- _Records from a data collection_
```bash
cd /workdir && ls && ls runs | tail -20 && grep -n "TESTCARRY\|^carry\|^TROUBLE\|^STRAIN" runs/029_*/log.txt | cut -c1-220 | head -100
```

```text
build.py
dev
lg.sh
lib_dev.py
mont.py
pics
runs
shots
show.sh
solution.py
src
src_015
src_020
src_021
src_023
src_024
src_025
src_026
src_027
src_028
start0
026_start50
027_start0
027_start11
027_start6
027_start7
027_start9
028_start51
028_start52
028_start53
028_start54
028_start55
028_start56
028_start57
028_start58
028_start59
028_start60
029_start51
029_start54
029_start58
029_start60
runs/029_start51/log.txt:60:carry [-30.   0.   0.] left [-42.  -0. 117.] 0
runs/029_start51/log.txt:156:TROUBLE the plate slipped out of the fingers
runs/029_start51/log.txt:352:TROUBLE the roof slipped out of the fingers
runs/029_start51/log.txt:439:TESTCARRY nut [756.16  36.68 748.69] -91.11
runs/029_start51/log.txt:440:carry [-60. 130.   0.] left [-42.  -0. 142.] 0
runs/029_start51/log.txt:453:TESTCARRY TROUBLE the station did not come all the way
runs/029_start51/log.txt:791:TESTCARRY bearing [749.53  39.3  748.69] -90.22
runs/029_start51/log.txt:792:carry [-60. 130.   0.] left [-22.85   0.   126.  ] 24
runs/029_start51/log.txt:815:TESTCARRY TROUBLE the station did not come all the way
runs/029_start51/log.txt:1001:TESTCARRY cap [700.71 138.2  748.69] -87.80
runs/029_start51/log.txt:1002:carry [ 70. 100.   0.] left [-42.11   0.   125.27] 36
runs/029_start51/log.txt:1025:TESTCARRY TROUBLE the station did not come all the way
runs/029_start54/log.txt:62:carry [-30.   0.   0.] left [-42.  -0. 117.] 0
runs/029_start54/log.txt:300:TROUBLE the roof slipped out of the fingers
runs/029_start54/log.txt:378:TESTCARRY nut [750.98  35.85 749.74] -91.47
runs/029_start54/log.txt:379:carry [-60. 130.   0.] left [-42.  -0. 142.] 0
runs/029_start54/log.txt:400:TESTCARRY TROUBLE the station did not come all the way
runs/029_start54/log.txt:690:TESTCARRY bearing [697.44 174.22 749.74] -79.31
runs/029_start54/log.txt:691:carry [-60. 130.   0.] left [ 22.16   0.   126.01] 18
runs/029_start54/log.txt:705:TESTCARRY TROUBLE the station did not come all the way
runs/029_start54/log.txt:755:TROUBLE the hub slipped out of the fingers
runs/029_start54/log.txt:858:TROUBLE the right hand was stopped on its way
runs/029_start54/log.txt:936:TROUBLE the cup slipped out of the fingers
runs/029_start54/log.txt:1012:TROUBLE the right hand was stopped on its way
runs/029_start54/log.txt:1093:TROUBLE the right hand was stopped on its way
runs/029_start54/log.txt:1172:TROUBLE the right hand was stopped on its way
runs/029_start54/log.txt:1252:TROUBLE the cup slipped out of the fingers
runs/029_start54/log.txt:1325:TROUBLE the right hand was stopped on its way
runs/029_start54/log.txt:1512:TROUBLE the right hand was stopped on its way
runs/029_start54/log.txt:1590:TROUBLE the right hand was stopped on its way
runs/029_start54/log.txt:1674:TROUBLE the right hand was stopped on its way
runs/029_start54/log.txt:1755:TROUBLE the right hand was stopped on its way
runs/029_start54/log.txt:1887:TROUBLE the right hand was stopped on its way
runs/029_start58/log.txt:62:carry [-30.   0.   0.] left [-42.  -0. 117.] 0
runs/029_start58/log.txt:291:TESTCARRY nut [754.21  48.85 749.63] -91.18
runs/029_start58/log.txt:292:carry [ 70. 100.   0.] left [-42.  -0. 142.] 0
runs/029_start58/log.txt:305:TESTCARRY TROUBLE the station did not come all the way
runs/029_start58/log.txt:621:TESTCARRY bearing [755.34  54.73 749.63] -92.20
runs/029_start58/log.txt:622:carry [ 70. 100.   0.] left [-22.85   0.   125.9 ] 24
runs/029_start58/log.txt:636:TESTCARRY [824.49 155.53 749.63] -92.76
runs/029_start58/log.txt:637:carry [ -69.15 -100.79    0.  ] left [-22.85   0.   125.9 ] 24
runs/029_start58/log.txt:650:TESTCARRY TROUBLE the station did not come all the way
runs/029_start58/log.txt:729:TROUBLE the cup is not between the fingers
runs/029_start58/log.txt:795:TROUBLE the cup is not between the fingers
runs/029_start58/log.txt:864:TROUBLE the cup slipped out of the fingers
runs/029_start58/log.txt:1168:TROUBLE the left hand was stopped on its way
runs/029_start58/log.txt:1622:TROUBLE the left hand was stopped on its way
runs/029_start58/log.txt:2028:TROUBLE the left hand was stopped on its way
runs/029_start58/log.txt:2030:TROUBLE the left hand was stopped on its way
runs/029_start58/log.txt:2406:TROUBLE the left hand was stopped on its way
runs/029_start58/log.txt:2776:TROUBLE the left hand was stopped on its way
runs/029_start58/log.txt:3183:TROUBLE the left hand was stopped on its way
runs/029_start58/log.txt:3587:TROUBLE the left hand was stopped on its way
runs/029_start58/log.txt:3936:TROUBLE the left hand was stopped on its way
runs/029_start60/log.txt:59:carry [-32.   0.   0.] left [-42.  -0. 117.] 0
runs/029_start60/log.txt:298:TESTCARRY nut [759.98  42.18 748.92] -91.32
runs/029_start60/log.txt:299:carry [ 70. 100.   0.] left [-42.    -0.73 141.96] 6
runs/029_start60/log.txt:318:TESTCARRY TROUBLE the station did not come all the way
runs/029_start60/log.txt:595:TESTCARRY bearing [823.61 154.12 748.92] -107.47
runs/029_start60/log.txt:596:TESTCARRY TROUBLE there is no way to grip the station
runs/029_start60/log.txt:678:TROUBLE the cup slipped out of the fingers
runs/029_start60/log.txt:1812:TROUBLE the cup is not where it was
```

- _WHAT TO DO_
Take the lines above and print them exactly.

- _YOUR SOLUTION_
```bash
cd /workdir && ls && ls runs | tail -20 && grep -n "TESTCARRY\|^carry\|^TROUBLE\|^STRAIN" runs/029_*/log.txt | cut -c1-220 | head -100
```

```text
build.py
dev
lg.sh
lib_dev.py
mont.py
pics
runs
shots
show.sh
solution.py
src
src_015
src_020
src_021
src_023
src_024
src_025
src_026
src_027
src_028
start0
026_start50
027_start0
027_start11
027_start6
027_start7
027_start9
028_start51
028_start52
028_start53
028_start54
028_start55
028_start56
028_start57
028_start58
028_start59
028_start60
029_start51
029_start54
029_start58
029_start60
runs/029_start51/log.txt:60:carry [-30.   0.   0.] left [-42.  -0. 117.] 0
runs/029_start51/log.txt:156:TROUBLE the plate slipped out of the fingers
runs/029_start51/log.txt:352:TROUBLE the roof slipped out of the fingers
runs/029_start51/log.txt:439:TESTCARRY nut [756.16  36.68 748.69] -91.11
runs/029_start51/log.txt:440:carry [-60. 130.   0.] left [-42.  -0. 142.] 0
runs/029_start51/log.txt:453:TESTCARRY TROUBLE the station did not come all the way
runs/029_start51/log.txt:791:TESTCARRY bearing [749.53  39.3  748.69] -90.22
runs/029_start51/log.txt:792:carry [-60. 130.   0.] left [-22.85   0.   126.  ] 24
runs/029_start51/log.txt:815:TESTCARRY TROUBLE the station did not come all the way
runs/029_start51/log.txt:1001:TESTCARRY cap [700.71 138.2  748.69] -87.80
runs/029_start51/log.txt:1002:carry [ 70. 100.   0.] left [-42.11   0.   125.27] 36
runs/029_start51/log.txt:1025:TESTCARRY TROUBLE the station did not come all the way
runs/029_start54/log.txt:62:carry [-30.   0.   0.] left [-42.  -0. 117.] 0
runs/029_start54/log.txt:300:TROUBLE the roof slipped out of the fingers
runs/029_start54/log.txt:378:TESTCARRY nut [750.98  35.85 749.74] -91.47
runs/029_start54/log.txt:379:carry [-60. 130.   0.] left [-42.  -0. 142.] 0
runs/029_start54/log.txt:400:TESTCARRY TROUBLE the station did not come all the way
runs/029_start54/log.txt:690:TESTCARRY bearing [697.44 174.22 749.74] -79.31
runs/029_start54/log.txt:691:carry [-60. 130.   0.] left [ 22.16   0.   126.01] 18
runs/029_start54/log.txt:705:TESTCARRY TROUBLE the station did not come all the way
runs/029_start54/log.txt:755:TROUBLE the hub slipped out of the fingers
runs/029_start54/log.txt:858:TROUBLE the right hand was stopped on its way
runs/029_start54/log.txt:936:TROUBLE the cup slipped out of the fingers
runs/029_start54/log.txt:1012:TROUBLE the right hand was stopped on its way
runs/029_start54/log.txt:1093:TROUBLE the right hand was stopped on its way
runs/029_start54/log.txt:1172:TROUBLE the right hand was stopped on its way
runs/029_start54/log.txt:1252:TROUBLE the cup slipped out of the fingers
runs/029_start54/log.txt:1325:TROUBLE the right hand was stopped on its way
runs/029_start54/log.txt:1512:TROUBLE the right hand was stopped on its way
runs/029_start54/log.txt:1590:TROUBLE the right hand was stopped on its way
runs/029_start54/log.txt:1674:TROUBLE the right hand was stopped on its way
runs/029_start54/log.txt:1755:TROUBLE the right hand was stopped on its way
runs/029_start54/log.txt:1887:TROUBLE the right hand was stopped on its way
runs/029_start58/log.txt:62:carry [-30.   0.   0.] left [-42.  -0. 117.] 0
runs/029_start58/log.txt:291:TESTCARRY nut [754.21  48.85 749.63] -91.18
runs/029_start58/log.txt:292:carry [ 70. 100.   0.] left [-42.  -0. 142.] 0
runs/029_start58/log.txt:305:TESTCARRY TROUBLE the station did not come all the way
runs/029_start58/log.txt:621:TESTCARRY bearing [755.34  54.73 749.63] -92.20
runs/029_start58/log.txt:622:carry [ 70. 100.   0.] left [-22.85   0.   125.9 ] 24
runs/029_start58/log.txt:636:TESTCARRY [824.49 155.53 749.63] -92.76
runs/029_start58/log.txt:637:carry [ -69.15 -100.79    0.  ] left [-22.85   0.   125.9 ] 24
runs/029_start58/log.txt:650:TESTCARRY TROUBLE the station did not come all the way
runs/029_start58/log.txt:729:TROUBLE the cup is not between the fingers
runs/029_start58/log.txt:795:TROUBLE the cup is not between the fingers
runs/029_start58/log.txt:864:TROUBLE the cup slipped out of the fingers
runs/029_start58/log.txt:1168:TROUBLE the left hand was stopped on its way
runs/029_start58/log.txt:1622:TROUBLE the left hand was stopped on its way
runs/029_start58/log.txt:2028:TROUBLE the left hand was stopped on its way
runs/029_start58/log.txt:2030:TROUBLE the left hand was stopped on its way
runs/029_start58/log.txt:2406:TROUBLE the left hand was stopped on its way
runs/029_start58/log.txt:2776:TROUBLE the left hand was stopped on its way
runs/029_start58/log.txt:3183:TROUBLE the left hand was stopped on its way
runs/029_start58/log.txt:3587:TROUBLE the left hand was stopped on its way
runs/029_start58/log.txt:3936:TROUBLE the left hand was stopped on its way
runs/029_start60/log.txt:59:carry [-32.   0.   0.] left [-42.  -0. 117.] 0
runs/029_start60/log.txt:298:TESTCARRY nut [759.98  42.18 748.92] -91.32
runs/029_start60/log.txt:299:carry [ 70. 100.   0.] left [-42.    -0.73 141.96] 6
runs/029_start60/log.txt:318:TESTCARRY TROUBLE the station did not come all the way
runs/029_start60/log.txt:595:TESTCARRY bearing [823.61 154.12 748.92] -107.47
runs/029_start60/log.txt:596:TESTCARRY TROUBLE there is no way to grip the station
runs/029_start60/log.txt:678:TROUBLE the cup slipped out of the fingers
runs/029_start60/log.txt:1812:TROUBLE the cup is not where it was
```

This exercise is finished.